Vinicius Gahyva disse ainda que o abandono do plenário é uma estratégia que acaba por arranhar a imagem do Tribunal do Júri. “Isso tem se tornado, de certo modo, frequente nos julgamentos do Tribunal do Júri, especialmente naqueles que afligem de forma intensa o interesse da coletividade, como é o caso concreto de um feminicídio e de um homicídio de dois jovens. São duas pessoas que, efetivamente, traduzem a necessidade de reafirmarmos o nosso papel social de não banalização da vida humana. Nós sabemos que o Tribunal do Júri envolve uma série de providências que devem ser adotadas para que o ato processual seja realizado, e lamentamos muito que esse tipo de estratégia esteja sendo adotada”, afirmou.
A promotora de Justiça Élide Manzini de Campos lembrou que o julgamento já deveria ter ocorrido no dia 7 de julho. Segundo ela, naquela ocasião, a defesa solicitou o adiamento para análise de provas, pedido que foi deferido pela magistrada responsável pelo caso, com a remarcação da sessão para 21 de julho. “É um absurdo uma medida protelatória após mais de três anos do fato, com a família aguardando o julgamento. A defesa admite alegações de nulidades que não existem e que já foram completamente afastadas. É uma estratégia utilizada para tentar postergar, prorrogar e até abrir outro incidente de sanidade, ou qualquer outra medida, para que esse julgamento não ocorra. Tudo isso já foi afastado, e não há motivo algum para que esse julgamento não aconteça”, afirmou.

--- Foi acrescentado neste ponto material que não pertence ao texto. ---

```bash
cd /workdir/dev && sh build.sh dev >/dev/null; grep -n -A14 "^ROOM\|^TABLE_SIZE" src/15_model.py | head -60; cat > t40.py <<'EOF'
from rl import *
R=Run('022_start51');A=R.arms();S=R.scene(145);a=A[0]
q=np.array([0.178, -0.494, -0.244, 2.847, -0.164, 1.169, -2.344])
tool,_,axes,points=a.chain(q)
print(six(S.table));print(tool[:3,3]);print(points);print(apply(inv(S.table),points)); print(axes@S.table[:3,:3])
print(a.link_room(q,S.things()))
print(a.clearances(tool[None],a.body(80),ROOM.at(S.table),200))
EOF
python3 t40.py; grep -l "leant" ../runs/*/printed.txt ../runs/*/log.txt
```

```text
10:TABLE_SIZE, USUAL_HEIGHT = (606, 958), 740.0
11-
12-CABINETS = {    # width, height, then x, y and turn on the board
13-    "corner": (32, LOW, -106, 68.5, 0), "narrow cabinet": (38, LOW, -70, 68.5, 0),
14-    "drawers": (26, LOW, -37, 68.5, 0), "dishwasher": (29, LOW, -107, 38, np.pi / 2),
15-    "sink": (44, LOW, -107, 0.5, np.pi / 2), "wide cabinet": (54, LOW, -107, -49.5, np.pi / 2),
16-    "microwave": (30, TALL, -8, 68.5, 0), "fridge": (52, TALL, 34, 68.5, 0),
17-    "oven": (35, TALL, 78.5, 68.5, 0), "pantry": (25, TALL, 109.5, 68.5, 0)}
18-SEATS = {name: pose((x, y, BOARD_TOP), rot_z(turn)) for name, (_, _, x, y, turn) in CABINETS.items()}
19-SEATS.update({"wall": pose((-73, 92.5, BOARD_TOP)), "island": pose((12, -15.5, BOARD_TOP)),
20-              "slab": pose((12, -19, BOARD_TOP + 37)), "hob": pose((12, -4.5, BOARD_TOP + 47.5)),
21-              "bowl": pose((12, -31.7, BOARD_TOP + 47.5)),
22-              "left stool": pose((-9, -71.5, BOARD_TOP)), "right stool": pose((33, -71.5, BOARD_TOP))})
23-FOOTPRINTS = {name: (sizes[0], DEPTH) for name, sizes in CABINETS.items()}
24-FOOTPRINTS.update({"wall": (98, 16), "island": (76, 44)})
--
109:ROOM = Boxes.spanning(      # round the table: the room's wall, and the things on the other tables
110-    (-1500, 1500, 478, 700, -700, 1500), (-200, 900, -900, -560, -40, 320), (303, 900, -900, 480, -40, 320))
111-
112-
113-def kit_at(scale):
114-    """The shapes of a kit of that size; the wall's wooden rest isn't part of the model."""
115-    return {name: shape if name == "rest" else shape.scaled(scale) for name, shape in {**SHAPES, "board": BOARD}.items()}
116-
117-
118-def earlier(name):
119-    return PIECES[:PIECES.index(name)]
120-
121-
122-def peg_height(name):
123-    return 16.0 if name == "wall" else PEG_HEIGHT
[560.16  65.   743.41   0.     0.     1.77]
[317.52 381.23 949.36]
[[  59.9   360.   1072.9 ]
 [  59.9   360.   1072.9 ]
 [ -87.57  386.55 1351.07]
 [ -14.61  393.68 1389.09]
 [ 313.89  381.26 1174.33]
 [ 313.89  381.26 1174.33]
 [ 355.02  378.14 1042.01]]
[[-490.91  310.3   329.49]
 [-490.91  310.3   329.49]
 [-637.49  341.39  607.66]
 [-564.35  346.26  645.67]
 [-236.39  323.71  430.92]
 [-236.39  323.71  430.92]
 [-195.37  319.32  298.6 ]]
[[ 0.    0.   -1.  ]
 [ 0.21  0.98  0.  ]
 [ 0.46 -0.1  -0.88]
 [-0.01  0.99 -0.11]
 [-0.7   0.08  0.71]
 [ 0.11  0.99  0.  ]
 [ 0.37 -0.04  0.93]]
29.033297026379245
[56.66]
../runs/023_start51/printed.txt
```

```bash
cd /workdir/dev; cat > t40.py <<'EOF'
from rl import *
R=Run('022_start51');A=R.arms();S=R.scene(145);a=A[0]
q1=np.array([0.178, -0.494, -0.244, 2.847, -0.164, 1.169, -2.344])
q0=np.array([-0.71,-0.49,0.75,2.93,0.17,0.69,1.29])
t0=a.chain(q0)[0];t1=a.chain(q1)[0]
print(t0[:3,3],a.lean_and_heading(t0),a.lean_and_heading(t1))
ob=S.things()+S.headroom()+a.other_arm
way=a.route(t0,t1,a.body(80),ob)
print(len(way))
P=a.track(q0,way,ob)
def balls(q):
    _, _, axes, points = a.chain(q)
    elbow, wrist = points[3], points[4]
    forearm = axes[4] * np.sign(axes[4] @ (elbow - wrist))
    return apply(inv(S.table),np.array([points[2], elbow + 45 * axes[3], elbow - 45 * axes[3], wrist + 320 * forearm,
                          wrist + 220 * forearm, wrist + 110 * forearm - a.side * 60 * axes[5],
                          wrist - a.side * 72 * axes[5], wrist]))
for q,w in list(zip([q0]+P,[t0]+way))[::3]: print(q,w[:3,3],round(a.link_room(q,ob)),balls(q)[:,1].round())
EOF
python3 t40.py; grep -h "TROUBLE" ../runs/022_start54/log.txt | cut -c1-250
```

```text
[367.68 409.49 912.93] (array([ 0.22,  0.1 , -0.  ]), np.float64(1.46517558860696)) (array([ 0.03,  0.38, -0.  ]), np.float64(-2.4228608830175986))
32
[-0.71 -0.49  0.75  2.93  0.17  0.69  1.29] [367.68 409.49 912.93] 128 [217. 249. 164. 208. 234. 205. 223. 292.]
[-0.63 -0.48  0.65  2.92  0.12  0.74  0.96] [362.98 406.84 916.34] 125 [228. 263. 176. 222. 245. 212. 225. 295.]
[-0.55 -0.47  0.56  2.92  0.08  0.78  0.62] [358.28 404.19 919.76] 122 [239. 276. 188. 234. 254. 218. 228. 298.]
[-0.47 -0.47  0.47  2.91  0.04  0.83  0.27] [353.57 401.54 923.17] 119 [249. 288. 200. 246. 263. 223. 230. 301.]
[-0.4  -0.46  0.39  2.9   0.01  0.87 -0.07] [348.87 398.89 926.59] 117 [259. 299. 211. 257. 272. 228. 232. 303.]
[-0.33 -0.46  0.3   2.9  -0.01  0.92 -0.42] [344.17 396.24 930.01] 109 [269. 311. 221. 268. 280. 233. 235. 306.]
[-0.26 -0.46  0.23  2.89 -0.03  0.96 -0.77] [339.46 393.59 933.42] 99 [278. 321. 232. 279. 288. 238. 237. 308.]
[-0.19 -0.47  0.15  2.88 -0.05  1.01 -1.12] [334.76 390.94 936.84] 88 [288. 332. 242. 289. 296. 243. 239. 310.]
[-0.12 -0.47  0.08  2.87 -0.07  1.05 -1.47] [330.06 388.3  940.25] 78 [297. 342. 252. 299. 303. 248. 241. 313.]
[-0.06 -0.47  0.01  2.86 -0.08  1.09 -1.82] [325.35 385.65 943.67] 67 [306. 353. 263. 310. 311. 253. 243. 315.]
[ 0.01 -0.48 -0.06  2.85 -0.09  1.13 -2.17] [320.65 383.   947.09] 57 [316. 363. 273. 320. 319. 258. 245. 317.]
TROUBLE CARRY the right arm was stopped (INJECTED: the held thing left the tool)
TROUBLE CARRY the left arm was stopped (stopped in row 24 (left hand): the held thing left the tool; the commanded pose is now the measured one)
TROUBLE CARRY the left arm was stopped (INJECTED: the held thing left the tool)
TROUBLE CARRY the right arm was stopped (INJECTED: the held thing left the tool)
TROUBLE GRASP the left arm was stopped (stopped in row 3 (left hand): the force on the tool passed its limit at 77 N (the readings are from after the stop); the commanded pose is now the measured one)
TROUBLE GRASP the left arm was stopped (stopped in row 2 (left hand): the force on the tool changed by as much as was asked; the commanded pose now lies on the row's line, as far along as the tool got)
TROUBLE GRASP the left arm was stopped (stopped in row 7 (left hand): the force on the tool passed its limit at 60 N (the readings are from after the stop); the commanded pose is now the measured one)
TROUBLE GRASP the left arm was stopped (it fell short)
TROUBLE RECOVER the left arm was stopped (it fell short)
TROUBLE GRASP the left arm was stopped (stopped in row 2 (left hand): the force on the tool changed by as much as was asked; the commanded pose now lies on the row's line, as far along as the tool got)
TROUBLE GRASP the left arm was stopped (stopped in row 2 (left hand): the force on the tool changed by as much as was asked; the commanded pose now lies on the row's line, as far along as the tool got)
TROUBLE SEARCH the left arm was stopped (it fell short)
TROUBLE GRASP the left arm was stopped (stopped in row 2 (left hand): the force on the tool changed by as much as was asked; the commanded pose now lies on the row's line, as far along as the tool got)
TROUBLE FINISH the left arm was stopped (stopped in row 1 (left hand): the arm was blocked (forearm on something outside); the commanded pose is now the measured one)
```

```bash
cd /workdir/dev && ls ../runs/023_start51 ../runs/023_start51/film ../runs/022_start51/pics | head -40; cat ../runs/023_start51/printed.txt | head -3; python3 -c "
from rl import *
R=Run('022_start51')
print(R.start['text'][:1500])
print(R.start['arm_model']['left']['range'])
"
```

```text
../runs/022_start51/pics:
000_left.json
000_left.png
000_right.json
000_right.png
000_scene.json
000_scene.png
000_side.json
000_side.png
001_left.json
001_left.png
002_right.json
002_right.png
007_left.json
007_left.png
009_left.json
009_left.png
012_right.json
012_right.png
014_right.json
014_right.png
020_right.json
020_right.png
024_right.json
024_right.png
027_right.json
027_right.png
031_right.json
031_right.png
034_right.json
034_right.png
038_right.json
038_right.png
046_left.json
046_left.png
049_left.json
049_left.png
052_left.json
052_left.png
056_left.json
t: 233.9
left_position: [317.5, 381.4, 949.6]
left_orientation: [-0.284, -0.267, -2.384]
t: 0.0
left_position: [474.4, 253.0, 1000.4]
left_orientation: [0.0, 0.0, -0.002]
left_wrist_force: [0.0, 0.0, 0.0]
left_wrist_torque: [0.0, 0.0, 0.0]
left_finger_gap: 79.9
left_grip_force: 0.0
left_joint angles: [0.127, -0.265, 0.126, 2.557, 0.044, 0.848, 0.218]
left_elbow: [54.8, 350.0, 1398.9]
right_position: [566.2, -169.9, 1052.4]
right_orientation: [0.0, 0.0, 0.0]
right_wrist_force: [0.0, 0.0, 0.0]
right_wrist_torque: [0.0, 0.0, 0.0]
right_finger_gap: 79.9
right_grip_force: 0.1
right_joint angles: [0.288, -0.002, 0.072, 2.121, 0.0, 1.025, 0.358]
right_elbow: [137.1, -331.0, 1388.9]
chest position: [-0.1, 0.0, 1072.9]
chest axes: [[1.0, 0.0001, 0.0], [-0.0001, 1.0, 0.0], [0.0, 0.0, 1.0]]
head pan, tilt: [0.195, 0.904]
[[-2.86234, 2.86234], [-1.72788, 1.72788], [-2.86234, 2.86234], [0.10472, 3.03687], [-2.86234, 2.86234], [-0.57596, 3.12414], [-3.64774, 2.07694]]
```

Sobre o caso de feminicídio, a promotora destacou que a reação da sociedade demonstra uma rejeição cada vez mais firme a esse tipo de crime. Segundo ela, a população tem se posicionado de forma clara contra a violência de gênero e em defesa do enfrentamento aos feminicídios, cobrando respostas efetivas do sistema de Justiça para coibir esse tipo de violência.